Tell your insolvency practitioner straight away if your circumstances change and you can't make your Individual Voluntary Arrangement (IVA) payments - they might be able to help. The help they can give depends on whether your difficulties are short-term or long-term.
Contact your insolvency practitioner straight away - otherwise your IVA may be at risk. This means your IVA could end and you'll have to find another way to pay your debts.
Your insolvency practitioner might agree to give you a payment break for a few months if you've got a temporary emergency that means you can't make your payments. This could be, for example, if your fridge has broken or your monthly income is less than normal.
To get a payment break, your IVA has to have been made under the IVA protocol - read more about the IVA protocol. If your IVA wasn't made under the protocol, check your paperwork to see if the IVA can be changed to accept lower payments if your circumstances change.
You'll have to provide evidence to your insolvency practitioner about your situation - for example, bank statements, benefits letters or a receipt for an emergency item you had to buy.
The length of your IVA will be extended to cover the payments you missed.
The length of payment break you can get depends on when your IVA was set up.
|When your IVA was set up||Maximum length of payment break|
|After 1 January 2016||9 months|
|1 July 2012 - 31 December 2016||Up to 9 months - 6 months straight away plus an extra 3 months to take at the same time or later on if you need it|
|Before 1 July 2012||6 months|
If you need a longer payment break or another break later on, your insolvency practitioner might be able to give it to you. They'd have to get agreement from your creditors.
If your financial situation has got worse and is unlikely to improve, talk to your insolvency practitioner. You might be able to either:
If you want to end your IVA early, you’ll need to show why you can’t afford to pay it any more - for example, if you can’t work because of sickness or disability. If your creditors agree, your remaining debt will be ‘written off’ - this means you don’t have to pay it.
The rules about when you can reduce your payments depends on whether your IVA was made under the IVA protocol - read more about the IVA protocol.
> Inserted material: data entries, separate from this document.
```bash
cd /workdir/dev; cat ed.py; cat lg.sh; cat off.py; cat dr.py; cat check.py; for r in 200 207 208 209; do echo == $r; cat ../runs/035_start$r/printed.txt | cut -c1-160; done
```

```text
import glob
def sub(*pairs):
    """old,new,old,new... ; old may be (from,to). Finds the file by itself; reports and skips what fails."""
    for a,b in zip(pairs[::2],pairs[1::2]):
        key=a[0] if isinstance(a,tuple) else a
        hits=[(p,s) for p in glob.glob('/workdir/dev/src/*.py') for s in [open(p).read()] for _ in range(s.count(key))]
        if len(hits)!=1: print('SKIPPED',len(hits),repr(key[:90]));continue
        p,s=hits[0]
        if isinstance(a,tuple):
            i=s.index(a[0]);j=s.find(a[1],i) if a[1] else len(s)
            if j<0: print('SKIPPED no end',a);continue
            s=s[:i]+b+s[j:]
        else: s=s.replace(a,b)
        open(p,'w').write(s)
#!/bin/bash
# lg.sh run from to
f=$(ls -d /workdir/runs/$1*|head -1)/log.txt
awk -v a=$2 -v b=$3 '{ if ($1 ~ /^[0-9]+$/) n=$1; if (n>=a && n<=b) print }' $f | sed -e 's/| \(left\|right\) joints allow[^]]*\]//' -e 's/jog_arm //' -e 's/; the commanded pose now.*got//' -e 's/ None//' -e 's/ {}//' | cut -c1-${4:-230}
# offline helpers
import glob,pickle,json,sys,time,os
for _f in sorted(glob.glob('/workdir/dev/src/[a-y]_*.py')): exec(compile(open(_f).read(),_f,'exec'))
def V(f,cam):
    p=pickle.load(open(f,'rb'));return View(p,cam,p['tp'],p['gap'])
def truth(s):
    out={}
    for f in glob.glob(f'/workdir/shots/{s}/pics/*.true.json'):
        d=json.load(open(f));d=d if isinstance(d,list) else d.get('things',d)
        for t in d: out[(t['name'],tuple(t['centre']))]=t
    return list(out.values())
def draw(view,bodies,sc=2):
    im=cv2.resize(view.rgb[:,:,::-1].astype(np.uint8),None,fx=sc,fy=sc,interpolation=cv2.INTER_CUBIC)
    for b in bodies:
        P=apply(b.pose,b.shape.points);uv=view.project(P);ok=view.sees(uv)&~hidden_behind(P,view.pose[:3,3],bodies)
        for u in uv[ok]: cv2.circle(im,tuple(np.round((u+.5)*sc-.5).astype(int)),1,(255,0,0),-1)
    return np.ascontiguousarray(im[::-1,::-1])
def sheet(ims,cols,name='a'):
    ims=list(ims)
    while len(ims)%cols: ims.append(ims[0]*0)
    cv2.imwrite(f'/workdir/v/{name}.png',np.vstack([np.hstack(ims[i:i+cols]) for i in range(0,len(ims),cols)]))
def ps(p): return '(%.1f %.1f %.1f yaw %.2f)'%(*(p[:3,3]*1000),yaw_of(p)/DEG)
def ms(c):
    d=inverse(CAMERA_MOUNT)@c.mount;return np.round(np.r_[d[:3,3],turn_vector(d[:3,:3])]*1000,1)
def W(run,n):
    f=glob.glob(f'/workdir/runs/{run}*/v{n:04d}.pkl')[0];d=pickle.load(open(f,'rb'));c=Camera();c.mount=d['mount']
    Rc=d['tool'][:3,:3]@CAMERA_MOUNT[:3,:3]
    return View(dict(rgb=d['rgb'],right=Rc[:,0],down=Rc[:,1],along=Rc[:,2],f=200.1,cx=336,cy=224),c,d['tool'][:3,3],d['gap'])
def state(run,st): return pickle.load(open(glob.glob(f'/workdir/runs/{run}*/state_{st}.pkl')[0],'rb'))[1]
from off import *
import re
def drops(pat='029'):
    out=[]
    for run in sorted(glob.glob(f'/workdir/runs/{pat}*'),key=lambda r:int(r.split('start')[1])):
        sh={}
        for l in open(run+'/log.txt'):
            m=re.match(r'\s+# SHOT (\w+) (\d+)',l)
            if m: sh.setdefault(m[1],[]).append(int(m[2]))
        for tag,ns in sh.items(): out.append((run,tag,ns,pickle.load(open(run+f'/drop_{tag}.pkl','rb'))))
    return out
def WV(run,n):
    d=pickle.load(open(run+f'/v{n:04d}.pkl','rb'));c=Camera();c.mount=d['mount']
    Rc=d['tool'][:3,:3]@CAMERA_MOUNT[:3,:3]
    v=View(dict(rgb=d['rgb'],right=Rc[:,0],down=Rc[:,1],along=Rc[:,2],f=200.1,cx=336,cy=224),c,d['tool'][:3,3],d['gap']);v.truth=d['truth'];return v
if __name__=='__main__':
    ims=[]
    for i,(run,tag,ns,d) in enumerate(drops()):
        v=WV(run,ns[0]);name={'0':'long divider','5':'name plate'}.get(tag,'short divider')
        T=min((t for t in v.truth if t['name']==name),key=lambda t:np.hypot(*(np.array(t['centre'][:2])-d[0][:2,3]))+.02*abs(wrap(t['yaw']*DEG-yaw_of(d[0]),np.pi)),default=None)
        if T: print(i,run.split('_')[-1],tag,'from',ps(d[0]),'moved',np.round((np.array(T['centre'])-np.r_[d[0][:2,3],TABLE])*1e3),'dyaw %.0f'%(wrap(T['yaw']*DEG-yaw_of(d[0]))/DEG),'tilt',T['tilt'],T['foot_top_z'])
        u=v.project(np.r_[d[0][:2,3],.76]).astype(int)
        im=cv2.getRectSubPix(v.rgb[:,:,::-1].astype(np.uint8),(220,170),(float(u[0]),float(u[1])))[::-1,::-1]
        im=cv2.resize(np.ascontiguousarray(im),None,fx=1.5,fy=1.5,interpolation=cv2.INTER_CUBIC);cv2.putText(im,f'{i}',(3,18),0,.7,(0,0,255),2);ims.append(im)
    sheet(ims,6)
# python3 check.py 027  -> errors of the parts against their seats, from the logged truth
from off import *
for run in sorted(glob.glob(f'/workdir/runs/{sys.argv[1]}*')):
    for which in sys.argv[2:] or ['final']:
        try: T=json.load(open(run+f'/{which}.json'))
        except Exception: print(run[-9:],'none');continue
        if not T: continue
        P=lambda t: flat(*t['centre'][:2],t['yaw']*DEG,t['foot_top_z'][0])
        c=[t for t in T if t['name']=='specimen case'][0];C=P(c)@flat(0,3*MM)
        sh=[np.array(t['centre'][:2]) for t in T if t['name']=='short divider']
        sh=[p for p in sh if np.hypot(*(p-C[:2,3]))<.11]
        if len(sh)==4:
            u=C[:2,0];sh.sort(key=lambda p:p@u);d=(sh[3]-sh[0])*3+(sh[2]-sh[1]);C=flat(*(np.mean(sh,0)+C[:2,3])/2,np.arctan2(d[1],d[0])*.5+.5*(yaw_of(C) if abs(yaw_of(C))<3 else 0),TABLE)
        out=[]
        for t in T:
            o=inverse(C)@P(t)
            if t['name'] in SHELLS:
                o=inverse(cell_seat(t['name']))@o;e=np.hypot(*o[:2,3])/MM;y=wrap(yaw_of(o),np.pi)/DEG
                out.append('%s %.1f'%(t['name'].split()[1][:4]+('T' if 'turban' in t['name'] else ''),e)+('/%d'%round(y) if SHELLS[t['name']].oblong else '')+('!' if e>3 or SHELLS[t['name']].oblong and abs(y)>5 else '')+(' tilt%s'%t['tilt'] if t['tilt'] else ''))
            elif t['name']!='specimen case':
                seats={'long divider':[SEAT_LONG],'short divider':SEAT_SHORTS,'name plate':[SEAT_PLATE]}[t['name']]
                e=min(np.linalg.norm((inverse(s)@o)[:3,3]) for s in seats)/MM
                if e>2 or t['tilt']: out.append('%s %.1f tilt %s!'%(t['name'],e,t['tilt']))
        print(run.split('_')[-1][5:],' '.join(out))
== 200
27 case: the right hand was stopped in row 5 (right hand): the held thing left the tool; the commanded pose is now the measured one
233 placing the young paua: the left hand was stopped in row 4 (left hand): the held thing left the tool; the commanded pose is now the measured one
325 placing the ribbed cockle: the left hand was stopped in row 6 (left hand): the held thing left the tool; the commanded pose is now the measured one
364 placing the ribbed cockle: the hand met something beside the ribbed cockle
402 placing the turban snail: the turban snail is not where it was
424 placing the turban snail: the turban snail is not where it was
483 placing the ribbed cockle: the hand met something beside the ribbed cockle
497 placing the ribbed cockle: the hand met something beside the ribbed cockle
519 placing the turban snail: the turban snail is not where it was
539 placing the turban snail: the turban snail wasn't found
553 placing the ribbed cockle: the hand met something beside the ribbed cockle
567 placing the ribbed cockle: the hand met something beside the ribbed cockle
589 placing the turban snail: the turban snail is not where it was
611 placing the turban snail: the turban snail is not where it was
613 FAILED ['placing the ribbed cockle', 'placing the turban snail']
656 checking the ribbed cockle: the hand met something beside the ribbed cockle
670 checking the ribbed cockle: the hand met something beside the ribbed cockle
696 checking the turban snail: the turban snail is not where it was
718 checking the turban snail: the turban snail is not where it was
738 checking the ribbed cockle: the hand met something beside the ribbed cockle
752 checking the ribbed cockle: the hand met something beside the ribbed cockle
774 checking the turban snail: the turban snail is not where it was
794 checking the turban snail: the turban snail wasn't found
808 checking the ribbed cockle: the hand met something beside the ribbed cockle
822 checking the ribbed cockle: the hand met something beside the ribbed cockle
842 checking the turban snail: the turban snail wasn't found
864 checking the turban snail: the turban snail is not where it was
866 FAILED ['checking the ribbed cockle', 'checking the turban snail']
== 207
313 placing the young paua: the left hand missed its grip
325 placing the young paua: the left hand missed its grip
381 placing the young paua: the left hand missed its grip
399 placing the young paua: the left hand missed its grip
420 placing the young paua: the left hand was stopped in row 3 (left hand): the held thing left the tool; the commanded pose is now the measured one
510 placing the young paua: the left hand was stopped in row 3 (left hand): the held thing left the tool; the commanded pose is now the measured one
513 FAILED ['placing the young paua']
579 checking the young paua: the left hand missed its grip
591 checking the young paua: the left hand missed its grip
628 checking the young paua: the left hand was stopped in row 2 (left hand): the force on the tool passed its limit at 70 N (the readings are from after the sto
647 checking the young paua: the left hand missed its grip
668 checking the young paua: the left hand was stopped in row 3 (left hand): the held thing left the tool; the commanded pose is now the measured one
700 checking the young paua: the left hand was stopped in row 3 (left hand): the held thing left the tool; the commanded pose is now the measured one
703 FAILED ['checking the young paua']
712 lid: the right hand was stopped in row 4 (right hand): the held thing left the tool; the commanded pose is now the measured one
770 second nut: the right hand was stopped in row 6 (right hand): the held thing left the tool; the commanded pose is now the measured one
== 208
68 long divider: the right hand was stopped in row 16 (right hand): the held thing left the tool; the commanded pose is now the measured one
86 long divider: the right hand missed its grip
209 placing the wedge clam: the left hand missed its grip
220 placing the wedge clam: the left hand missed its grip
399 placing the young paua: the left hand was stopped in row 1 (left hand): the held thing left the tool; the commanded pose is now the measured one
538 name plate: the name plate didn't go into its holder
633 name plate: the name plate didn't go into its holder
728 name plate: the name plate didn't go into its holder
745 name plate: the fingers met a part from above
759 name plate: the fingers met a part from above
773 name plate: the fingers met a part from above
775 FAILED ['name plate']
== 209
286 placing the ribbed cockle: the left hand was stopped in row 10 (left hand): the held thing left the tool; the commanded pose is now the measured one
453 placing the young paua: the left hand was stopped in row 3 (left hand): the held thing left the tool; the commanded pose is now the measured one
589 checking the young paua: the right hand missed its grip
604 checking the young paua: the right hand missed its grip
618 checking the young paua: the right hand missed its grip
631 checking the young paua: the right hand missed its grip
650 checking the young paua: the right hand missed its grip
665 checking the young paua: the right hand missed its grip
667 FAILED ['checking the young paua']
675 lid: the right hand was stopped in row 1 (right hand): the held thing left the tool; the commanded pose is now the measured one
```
Most IVAs are made under the protocol but if you're not sure, ask your insolvency practitioner.
If your payments are reduced, the length of your IVA might be extended.
Your insolvency practitioner can reduce your monthly payments by up to 15% without having to ask your creditors.
If you want to reduce your payments by more than 15% your insolvency practitioner will have to get permission from your creditors - they might charge you a fee for this. If the creditors don't agree to the change and you can't keep up your payments, your IVA will end and you'll have to find another way to pay your debts.
Check your IVA paperwork to see if it says whether the IVA can be changed to accept lower payments if your circumstances change.
If it doesn't, and you can't keep up your payments, your IVA will end and you'll have to find another way to pay your debts.